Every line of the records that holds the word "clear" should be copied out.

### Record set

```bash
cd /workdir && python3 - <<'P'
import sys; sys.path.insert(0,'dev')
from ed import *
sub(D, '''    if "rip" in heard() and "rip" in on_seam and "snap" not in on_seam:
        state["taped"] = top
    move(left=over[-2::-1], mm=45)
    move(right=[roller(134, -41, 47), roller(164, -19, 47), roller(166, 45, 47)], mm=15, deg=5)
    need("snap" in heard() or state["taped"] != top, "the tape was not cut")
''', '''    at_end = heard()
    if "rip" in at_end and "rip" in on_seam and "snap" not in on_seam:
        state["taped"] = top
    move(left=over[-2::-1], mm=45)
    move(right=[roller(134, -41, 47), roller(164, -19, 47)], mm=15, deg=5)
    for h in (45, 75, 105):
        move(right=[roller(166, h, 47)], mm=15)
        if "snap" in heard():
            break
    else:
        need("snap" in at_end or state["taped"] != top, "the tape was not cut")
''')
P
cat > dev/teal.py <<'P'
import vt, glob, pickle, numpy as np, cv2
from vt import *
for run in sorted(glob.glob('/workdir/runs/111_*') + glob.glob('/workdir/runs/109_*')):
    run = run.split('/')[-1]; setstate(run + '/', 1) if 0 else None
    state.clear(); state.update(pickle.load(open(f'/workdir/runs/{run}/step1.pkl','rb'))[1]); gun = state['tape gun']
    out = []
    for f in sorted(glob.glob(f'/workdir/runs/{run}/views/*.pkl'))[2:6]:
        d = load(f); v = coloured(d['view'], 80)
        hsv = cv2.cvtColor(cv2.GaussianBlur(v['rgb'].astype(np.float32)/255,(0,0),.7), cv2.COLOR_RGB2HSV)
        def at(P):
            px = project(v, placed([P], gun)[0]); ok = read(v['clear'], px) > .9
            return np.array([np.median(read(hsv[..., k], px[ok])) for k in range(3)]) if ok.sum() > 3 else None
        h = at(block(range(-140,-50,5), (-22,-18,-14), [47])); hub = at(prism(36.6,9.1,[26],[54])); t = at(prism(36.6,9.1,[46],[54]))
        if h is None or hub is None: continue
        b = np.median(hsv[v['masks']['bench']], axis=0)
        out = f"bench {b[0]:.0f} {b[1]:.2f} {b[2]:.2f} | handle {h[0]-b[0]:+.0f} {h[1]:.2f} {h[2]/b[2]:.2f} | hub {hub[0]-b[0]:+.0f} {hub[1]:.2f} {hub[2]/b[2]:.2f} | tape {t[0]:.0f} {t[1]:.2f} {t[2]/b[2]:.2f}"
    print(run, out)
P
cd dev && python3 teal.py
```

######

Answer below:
    state.clear(); state.update(pickle.load(open(f'/workdir/runs/{run}/step1.pkl','rb'))[1]); gun = state['tape gun']
            px = project(v, placed([P], gun)[0]); ok = read(v['clear'], px) > .9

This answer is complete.